Aqui faço uma auto-defesa em nome de quem visita atrações assim. Quem me conhece mais de perto ou já leu mais atentamente alguns posts aqui do Cumbicão deve ter notado que eu literalmente amo história e adoro aprender sobre a cultura e os costumes locais. E neste contexto eu jamais perco a oportunidade de visitar uma atração que tenha uma forte carga histórica, seja ela qual for.

Voltando alguns anos no tempo, na nossa Lua de Mel, resolvemos (ou melhor eu resolvi) fazer um giro pelo Leste Europeu com uma parada em Paris (só para suavizar…). Logo que defini o roteiro, vi que havia no meio do caminho algo que chamou a atenção: Auschwitz e Birkenau, o famoso campo de concentração nazista construído na Polônia. Super romântico para conhecer na Lua de Mel…

Acho que de todos os lugares, o mais impactante foi Auschwitz.

Claro que não resisti e fizemos um bate-e-volta para conhecer o lugar que foi preservado praticamente integralmente como encontrado em 1945 com o fim da Segunda Guerra Mundial.

A experiência foi fantástica sob o ponto de vista de aprendizado. E quando digo isso, estou falando é claro da questão histórica, mas também pessoal, já que foi a primeira vez que tive um contato assim tão direto com um fato histórico tão escabroso quanto o holocausto. É aquela coisa de que ouvir falar e ler é uma coisa, estar lá é outra.

Há também o aspecto íntimo. Longe de parecer clichê, sabe aquela coisa de visitar um lugar e ver de perto uma realidade que te muda? Que te mostra o quanto o ser humano pode ser cruel e de outro lado de deixa uma mensagem clara: homo sapiens, nunca mais façamos isso !!!

Lembro que voltamos de lá até Cracóvia (a nossa base) calados no trem. Literalmente chocados. Demorei um tempão para digerir tudo aquilo e escrever o post que é um dos meus favoritos aqui no Cumbicão, já que foi escrito com o coração pulsando nas teclas.

Entendo perfeitamente que algumas pessoas não gostem de atrações assim, respeito todos os argumentos que podem me apresentar.
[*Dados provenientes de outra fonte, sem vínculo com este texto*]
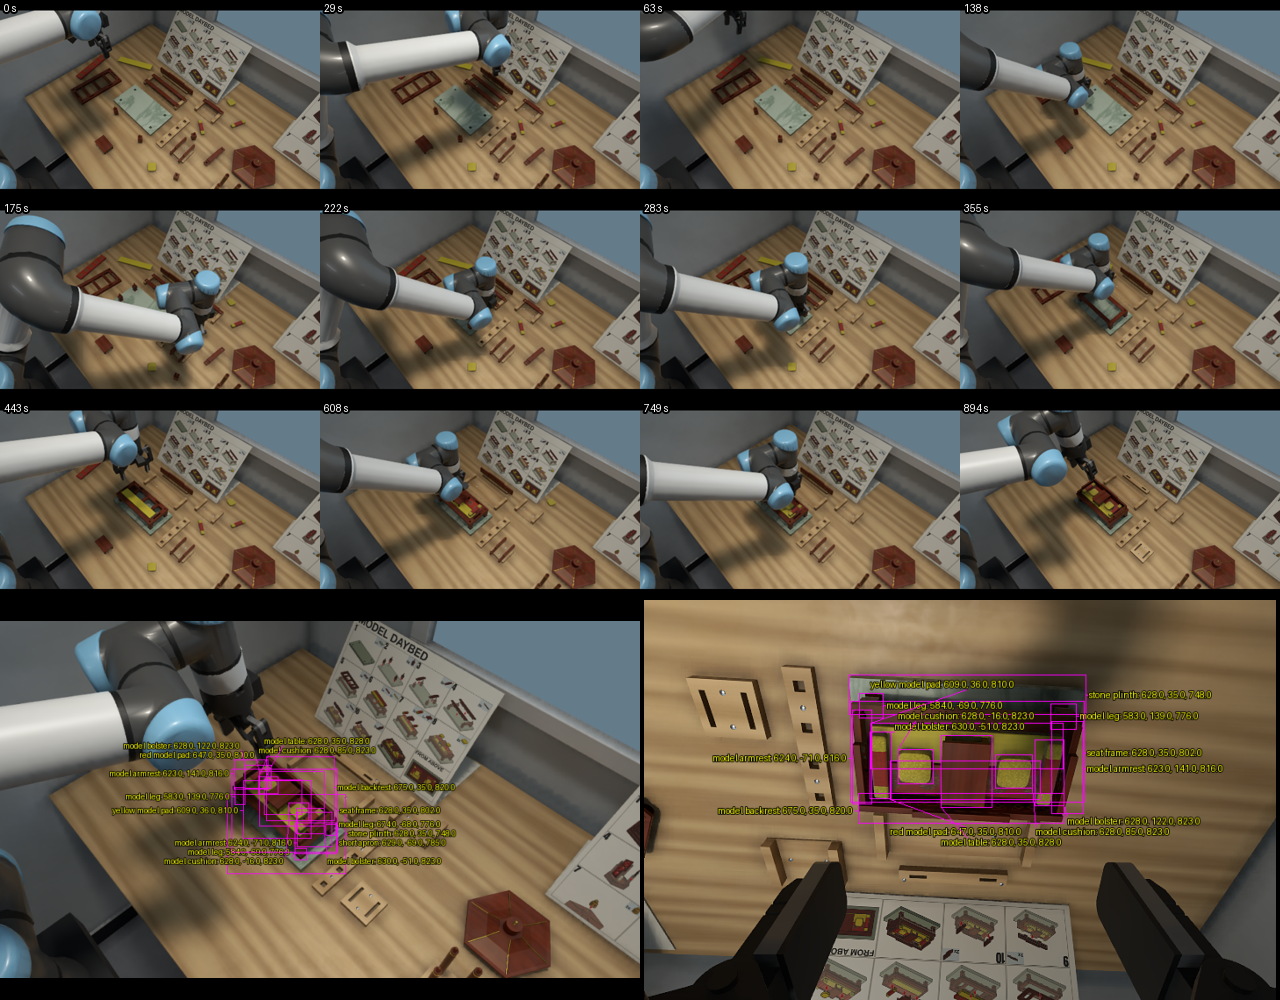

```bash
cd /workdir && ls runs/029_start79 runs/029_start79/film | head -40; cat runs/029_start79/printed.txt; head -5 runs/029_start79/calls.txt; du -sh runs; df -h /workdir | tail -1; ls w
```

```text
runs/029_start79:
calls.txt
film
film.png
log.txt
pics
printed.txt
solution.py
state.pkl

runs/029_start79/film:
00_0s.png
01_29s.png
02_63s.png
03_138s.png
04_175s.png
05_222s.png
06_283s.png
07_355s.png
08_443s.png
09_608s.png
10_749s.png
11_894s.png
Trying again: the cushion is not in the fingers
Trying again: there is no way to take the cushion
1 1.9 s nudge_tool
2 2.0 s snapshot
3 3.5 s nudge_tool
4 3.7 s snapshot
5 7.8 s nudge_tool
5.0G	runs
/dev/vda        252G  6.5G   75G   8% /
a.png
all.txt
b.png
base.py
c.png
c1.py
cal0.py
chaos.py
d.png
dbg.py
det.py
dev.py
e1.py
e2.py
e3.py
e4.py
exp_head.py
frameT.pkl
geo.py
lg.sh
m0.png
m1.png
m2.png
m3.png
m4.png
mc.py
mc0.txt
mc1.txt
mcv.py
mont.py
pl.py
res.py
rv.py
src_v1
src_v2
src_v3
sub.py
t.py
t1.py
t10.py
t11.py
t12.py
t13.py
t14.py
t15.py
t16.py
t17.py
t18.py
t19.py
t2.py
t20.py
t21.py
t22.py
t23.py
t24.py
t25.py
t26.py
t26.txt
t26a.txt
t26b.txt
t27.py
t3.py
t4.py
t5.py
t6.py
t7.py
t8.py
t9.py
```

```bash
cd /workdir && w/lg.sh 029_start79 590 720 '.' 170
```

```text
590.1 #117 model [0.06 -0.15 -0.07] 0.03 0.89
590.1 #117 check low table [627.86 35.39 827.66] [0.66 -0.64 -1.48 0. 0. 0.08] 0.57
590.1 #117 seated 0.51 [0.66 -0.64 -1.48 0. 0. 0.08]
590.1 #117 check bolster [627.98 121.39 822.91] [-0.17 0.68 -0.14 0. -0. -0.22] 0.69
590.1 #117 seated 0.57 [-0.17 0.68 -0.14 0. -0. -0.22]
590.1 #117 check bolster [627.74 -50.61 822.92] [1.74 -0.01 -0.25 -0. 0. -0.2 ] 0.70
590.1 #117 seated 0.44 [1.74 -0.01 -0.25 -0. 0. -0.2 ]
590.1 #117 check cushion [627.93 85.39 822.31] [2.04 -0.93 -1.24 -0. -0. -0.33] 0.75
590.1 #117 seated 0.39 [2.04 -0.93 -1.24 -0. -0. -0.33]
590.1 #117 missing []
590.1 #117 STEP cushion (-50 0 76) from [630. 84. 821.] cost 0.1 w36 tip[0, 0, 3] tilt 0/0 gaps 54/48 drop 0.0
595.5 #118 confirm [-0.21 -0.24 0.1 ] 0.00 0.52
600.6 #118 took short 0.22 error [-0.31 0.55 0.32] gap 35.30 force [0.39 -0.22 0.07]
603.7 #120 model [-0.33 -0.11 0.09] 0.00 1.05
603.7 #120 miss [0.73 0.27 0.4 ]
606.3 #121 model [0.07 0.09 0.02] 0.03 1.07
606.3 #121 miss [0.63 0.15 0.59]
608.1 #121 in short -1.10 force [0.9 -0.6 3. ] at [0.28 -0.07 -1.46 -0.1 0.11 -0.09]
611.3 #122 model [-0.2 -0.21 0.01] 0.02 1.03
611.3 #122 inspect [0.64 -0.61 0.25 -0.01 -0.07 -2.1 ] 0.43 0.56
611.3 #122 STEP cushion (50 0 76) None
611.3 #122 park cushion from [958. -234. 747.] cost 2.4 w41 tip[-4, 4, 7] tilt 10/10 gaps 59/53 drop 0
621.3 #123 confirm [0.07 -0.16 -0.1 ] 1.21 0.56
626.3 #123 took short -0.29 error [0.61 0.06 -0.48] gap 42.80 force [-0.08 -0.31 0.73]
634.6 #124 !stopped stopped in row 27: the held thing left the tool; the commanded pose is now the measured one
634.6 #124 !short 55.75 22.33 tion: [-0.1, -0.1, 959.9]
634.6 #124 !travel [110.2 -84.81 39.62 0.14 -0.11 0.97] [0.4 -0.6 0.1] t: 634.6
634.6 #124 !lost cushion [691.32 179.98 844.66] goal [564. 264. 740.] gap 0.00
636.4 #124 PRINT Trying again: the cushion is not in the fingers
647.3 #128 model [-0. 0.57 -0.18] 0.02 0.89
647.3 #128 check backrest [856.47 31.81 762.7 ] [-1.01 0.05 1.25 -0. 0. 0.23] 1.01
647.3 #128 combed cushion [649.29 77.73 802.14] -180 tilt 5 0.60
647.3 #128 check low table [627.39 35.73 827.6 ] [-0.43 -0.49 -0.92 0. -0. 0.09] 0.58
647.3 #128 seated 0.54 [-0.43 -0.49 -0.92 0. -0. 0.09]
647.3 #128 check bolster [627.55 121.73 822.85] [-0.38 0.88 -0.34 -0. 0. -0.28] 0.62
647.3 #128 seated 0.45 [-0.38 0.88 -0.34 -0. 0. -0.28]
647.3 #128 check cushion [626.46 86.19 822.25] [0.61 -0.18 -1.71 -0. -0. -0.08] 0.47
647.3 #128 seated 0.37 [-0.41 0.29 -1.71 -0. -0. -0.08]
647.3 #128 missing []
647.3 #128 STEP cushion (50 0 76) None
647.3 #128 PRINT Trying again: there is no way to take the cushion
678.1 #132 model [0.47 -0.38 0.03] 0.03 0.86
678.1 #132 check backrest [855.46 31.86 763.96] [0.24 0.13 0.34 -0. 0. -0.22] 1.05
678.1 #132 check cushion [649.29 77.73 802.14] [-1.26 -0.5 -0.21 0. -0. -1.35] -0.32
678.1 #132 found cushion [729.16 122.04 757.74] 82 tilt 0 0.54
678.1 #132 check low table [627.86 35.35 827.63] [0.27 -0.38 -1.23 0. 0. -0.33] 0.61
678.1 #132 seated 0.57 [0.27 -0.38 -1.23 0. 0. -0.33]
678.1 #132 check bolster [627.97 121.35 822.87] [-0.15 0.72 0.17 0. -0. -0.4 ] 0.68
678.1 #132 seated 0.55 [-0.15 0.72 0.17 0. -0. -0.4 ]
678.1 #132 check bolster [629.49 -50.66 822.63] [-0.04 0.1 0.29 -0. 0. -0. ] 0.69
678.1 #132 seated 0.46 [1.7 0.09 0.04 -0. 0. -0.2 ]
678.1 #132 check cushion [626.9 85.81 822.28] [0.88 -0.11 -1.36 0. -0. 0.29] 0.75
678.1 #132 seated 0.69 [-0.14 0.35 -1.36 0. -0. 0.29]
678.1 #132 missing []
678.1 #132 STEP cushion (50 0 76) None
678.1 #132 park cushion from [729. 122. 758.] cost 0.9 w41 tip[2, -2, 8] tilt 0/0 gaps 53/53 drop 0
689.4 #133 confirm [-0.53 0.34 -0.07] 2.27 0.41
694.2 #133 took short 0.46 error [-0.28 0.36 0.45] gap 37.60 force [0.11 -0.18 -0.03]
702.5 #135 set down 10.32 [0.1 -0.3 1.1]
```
Mas apagar os vestígios da história e proibir que as pessoas visitem tais lugares muda o passado!

Museus como o da Guerra do Vietnã em Ho Chi Minh nos ajudam a entender o outro lado da história.

Defendo que lugares assim, sejam eles museus ou simples memoriais devem ser mantidos em respeito àqueles que sofreram com os acontecimentos do passado, mas também para perpetuar para as gerações futuras para que não reincidam nos mesmos erros.

Como se portar em lugares assim? Ah, aqui é que a coisa pega para muita gente. Vá a um lugar destes e olhe ao redor. A quantidade de gente que se porta mal é considerável. Uma pena.

Já defendi que as pessoas devem ter uma atitude mais ética viajando, abstendo-se de ser um viajante mala, tanto já no destino quanto a bordo (confira as nossas dicas de etiqueta a bordo).

Vale então também expor a conduta dos turistas. Recentemente as autoridades da Polônia reclamaram (com toda razão) de turistas tirando fotos fazendo graça nos trilhos diante de Birkenau, o qual levou milhares à morte certa. 🙁

Trilhos que levaram milhares à morte em Birkenau

Não sei bem se é por falta de edução ou noção, o que no final dá no mesmo, tem muita gente que chega a lugares assim firando selfies sorrindo, como se estivesse na Disney. Nada contra tirar uma foto sua lá, mas tenha ao menos a dignidade de pensar em como fazer isso de forma criativa e principalmente respeitosa. Uma foto por exemplo, olhando de forma pensativa pode ser muito mais impactante e legal, já que representa a realidade local, do que uma macaquice inadequada para o lugar.

Eu fico indignado com tal postura pois acho inadmissível que a pessoa não se sensibilize com a história local. Anos atrás, quando nem existia o memorial atual e as fundações do “novo” World Trade Center ainda estavam no começo, tive a oportunidade de conhecer o que se convencionou chamar de Marco Zero.

Já quadras antes de chegar lá dava para notar que o clima, a vibe agitada e barulhenta de NY havia cessado. Um silêncio tomou conta de tudo e caras mais fechadas eram vistas por todos os lados. Era como um enorme luto.

O mínimo que você precisa fazer em lugares assim é respeitar a memória dos que se foram e a dor alheia.

E vocês? Qual a sua opinião sobre conhecer lugares assim? Já foram a algum? Conta para a gente.